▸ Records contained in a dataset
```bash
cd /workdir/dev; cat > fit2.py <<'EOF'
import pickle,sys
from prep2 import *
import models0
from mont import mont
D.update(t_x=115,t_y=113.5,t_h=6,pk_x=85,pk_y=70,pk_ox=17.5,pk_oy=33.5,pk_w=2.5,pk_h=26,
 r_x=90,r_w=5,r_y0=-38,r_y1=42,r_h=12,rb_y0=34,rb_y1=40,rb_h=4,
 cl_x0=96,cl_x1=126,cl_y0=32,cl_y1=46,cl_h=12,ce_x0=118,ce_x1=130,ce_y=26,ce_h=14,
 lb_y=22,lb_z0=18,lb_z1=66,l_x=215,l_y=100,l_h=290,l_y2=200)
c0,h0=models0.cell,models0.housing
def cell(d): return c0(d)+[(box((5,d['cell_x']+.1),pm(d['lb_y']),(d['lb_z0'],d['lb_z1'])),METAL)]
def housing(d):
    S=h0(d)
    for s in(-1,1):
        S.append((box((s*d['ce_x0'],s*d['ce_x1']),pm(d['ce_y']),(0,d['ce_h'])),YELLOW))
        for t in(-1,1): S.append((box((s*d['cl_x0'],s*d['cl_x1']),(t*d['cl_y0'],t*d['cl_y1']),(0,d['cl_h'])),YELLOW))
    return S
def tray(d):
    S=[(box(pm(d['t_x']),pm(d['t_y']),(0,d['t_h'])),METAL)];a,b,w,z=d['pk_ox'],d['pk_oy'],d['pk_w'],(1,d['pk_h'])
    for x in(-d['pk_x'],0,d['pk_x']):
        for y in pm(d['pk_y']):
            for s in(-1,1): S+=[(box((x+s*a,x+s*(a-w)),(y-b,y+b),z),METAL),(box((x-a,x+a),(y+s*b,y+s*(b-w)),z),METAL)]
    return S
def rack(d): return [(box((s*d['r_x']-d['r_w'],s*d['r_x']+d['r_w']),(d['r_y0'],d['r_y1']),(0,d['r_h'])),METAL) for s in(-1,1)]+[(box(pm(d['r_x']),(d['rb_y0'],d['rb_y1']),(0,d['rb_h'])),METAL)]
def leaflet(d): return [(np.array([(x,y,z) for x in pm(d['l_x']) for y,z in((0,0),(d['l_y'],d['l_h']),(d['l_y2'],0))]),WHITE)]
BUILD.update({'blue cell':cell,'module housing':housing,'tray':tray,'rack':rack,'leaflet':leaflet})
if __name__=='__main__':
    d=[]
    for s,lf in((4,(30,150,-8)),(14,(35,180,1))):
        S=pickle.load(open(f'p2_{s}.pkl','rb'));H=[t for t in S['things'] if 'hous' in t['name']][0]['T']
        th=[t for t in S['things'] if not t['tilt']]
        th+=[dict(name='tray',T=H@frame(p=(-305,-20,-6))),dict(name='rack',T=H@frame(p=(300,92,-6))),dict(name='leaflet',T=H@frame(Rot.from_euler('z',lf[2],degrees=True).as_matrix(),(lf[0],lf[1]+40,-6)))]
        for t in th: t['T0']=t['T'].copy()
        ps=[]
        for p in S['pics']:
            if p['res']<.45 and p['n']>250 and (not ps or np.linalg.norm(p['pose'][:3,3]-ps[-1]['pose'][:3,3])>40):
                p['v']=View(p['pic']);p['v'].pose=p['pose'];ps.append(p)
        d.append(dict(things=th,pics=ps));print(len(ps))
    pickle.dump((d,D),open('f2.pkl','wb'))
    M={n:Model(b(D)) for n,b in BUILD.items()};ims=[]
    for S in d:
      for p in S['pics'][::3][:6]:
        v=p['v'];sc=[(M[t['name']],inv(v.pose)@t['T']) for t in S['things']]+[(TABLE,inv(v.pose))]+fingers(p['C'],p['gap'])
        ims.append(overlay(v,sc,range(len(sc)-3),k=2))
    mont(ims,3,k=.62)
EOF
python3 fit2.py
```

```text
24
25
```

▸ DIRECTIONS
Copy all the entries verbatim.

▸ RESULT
```bash
cd /workdir/dev; cat > fit2.py <<'EOF'
import pickle,sys
from prep2 import *
import models0
from mont import mont
D.update(t_x=115,t_y=113.5,t_h=6,pk_x=85,pk_y=70,pk_ox=17.5,pk_oy=33.5,pk_w=2.5,pk_h=26,
 r_x=90,r_w=5,r_y0=-38,r_y1=42,r_h=12,rb_y0=34,rb_y1=40,rb_h=4,
 cl_x0=96,cl_x1=126,cl_y0=32,cl_y1=46,cl_h=12,ce_x0=118,ce_x1=130,ce_y=26,ce_h=14,
 lb_y=22,lb_z0=18,lb_z1=66,l_x=215,l_y=100,l_h=290,l_y2=200)
c0,h0=models0.cell,models0.housing
def cell(d): return c0(d)+[(box((5,d['cell_x']+.1),pm(d['lb_y']),(d['lb_z0'],d['lb_z1'])),METAL)]
def housing(d):
    S=h0(d)
    for s in(-1,1):
        S.append((box((s*d['ce_x0'],s*d['ce_x1']),pm(d['ce_y']),(0,d['ce_h'])),YELLOW))
        for t in(-1,1): S.append((box((s*d['cl_x0'],s*d['cl_x1']),(t*d['cl_y0'],t*d['cl_y1']),(0,d['cl_h'])),YELLOW))
    return S
def tray(d):
    S=[(box(pm(d['t_x']),pm(d['t_y']),(0,d['t_h'])),METAL)];a,b,w,z=d['pk_ox'],d['pk_oy'],d['pk_w'],(1,d['pk_h'])
    for x in(-d['pk_x'],0,d['pk_x']):
        for y in pm(d['pk_y']):
            for s in(-1,1): S+=[(box((x+s*a,x+s*(a-w)),(y-b,y+b),z),METAL),(box((x-a,x+a),(y+s*b,y+s*(b-w)),z),METAL)]
    return S
def rack(d): return [(box((s*d['r_x']-d['r_w'],s*d['r_x']+d['r_w']),(d['r_y0'],d['r_y1']),(0,d['r_h'])),METAL) for s in(-1,1)]+[(box(pm(d['r_x']),(d['rb_y0'],d['rb_y1']),(0,d['rb_h'])),METAL)]
def leaflet(d): return [(np.array([(x,y,z) for x in pm(d['l_x']) for y,z in((0,0),(d['l_y'],d['l_h']),(d['l_y2'],0))]),WHITE)]
BUILD.update({'blue cell':cell,'module housing':housing,'tray':tray,'rack':rack,'leaflet':leaflet})
if __name__=='__main__':
    d=[]
    for s,lf in((4,(30,150,-8)),(14,(35,180,1))):
        S=pickle.load(open(f'p2_{s}.pkl','rb'));H=[t for t in S['things'] if 'hous' in t['name']][0]['T']
        th=[t for t in S['things'] if not t['tilt']]
        th+=[dict(name='tray',T=H@frame(p=(-305,-20,-6))),dict(name='rack',T=H@frame(p=(300,92,-6))),dict(name='leaflet',T=H@frame(Rot.from_euler('z',lf[2],degrees=True).as_matrix(),(lf[0],lf[1]+40,-6)))]
        for t in th: t['T0']=t['T'].copy()
        ps=[]
        for p in S['pics']:
            if p['res']<.45 and p['n']>250 and (not ps or np.linalg.norm(p['pose'][:3,3]-ps[-1]['pose'][:3,3])>40):
                p['v']=View(p['pic']);p['v'].pose=p['pose'];ps.append(p)
        d.append(dict(things=th,pics=ps));print(len(ps))
    pickle.dump((d,D),open('f2.pkl','wb'))
    M={n:Model(b(D)) for n,b in BUILD.items()};ims=[]
    for S in d:
      for p in S['pics'][::3][:6]:
        v=p['v'];sc=[(M[t['name']],inv(v.pose)@t['T']) for t in S['things']]+[(TABLE,inv(v.pose))]+fingers(p['C'],p['gap'])
        ims.append(overlay(v,sc,range(len(sc)-3),k=2))
    mont(ims,3,k=.62)
EOF
python3 fit2.py
```

```text
24
25
```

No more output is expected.